The statistics which were released by the Ontario Government last week make shocking reading. In a praise-worthy effort to be transparent with the public, Premier Ford let us know how bad the covid-19 situation is, and, even more, how bad it could get. The fact that, without the current precautions that have been put in place, more than 6,000 people would have died before the end of this month will, I hope, finally get through to those people who insist on flouting the physical distancing requirements. Further, the fact that 1,600 may die even with those measures in place, is terrifically sad.
Across the world, we hear the same stories. Governments encouraging people to stay home and not gather in groups outside. And then there are the stories and pictures of people blithely ignoring the advice and having March Break parties, bbq’s, garage sales, or even children’s birthday parties. The sight of hundreds of people crowding on to beaches, or on walking trails in parks, makes me wonder about the sanity of the human race.
That is why our personal liberties are being cut back: for the safety of all, and in the hope that this pandemic might be at least curtailed. Just think of the figures: the Americans say that, even if people follow the rules “perfectly”, they expect to have between 100,000 and 250,000 dead by the time the disease is under control. Put it another way, closer to home.
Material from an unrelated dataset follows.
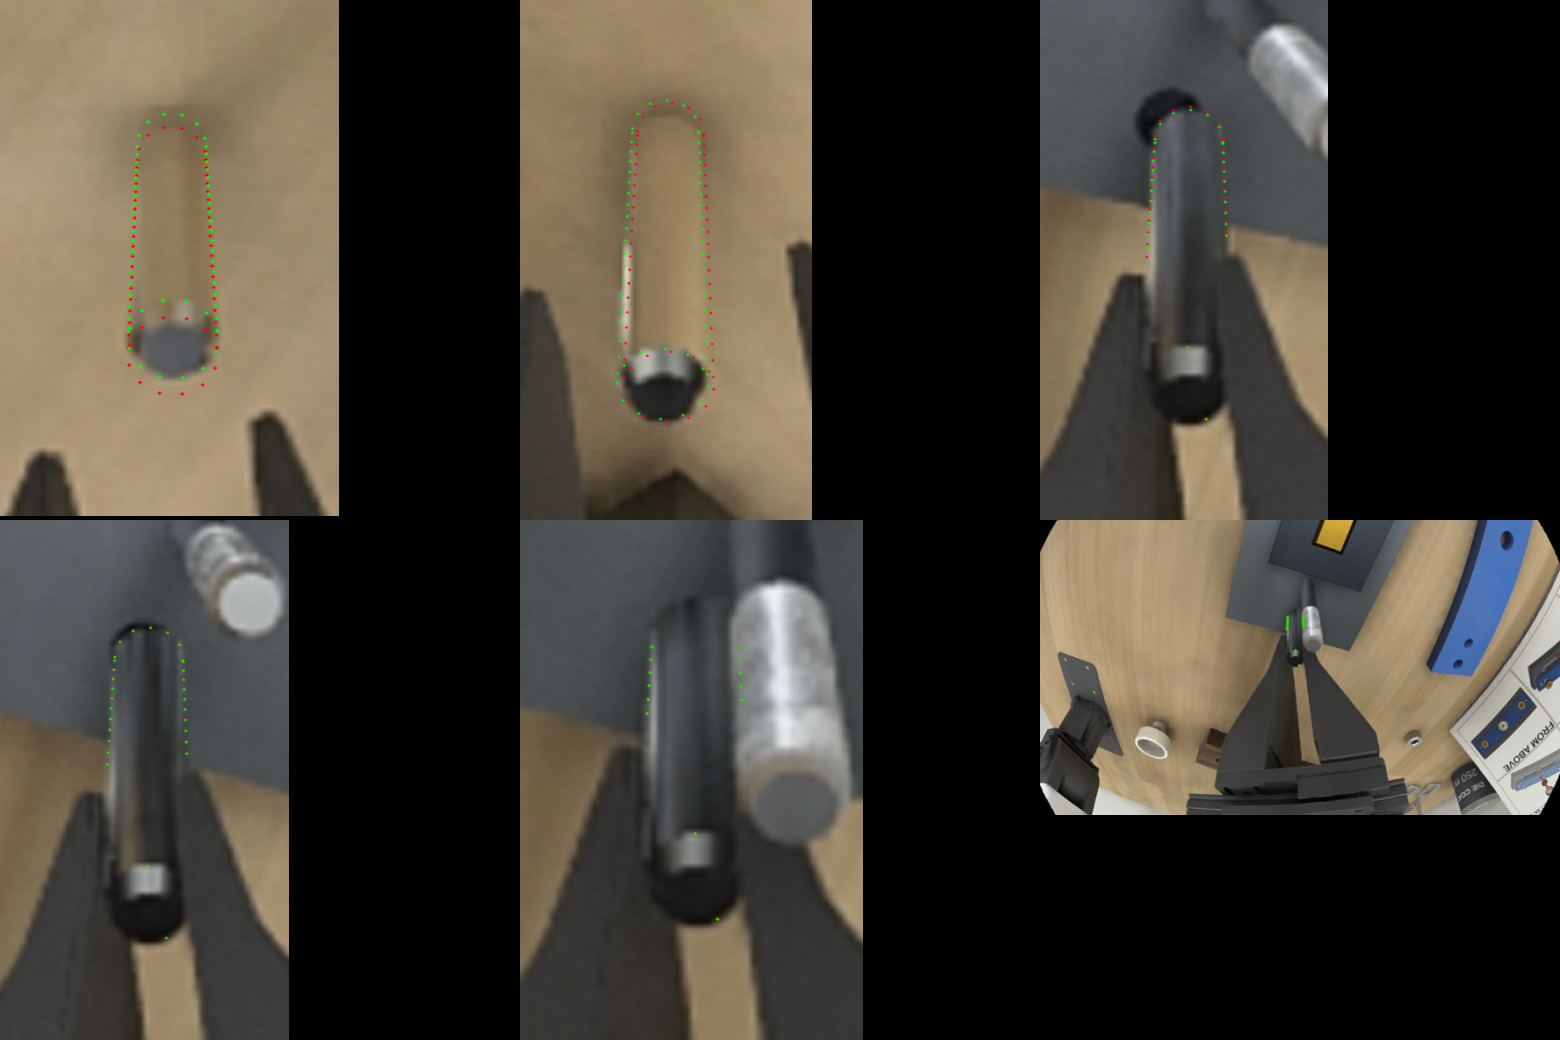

Last week, in this space, I noted that the death toll in Canada at that point was 60. This morning, Sunday, it has risen to more than 230. And it will continue to rise.
The tragedy is that there are people who will die unnecessarily, as long as they and others continue to ignore the basic rules of survival. The more comforting (?) fact is that the vast majority of those who contract covid-19 will have few or manageable symptoms. About 20% will have to hospitalised, and perhaps 1-2% will die. The current number of confirmed cases is 13,882, so about 1.6% of that have died. That is still too many, but it gives some sense of perspective.
Here’s the problem, though. One of those 231 may not be you, but it could be your mother, father, sister, brother, son or daughter. That is why you should be taking care, not just of yourself, but of your family, your community, your friends and neighbours. Premier Ford said it very well the other day, when he asked if a few drinks with your friends is worth a life. Or a visit with your grandchildren, or grandparents: is it worth a life?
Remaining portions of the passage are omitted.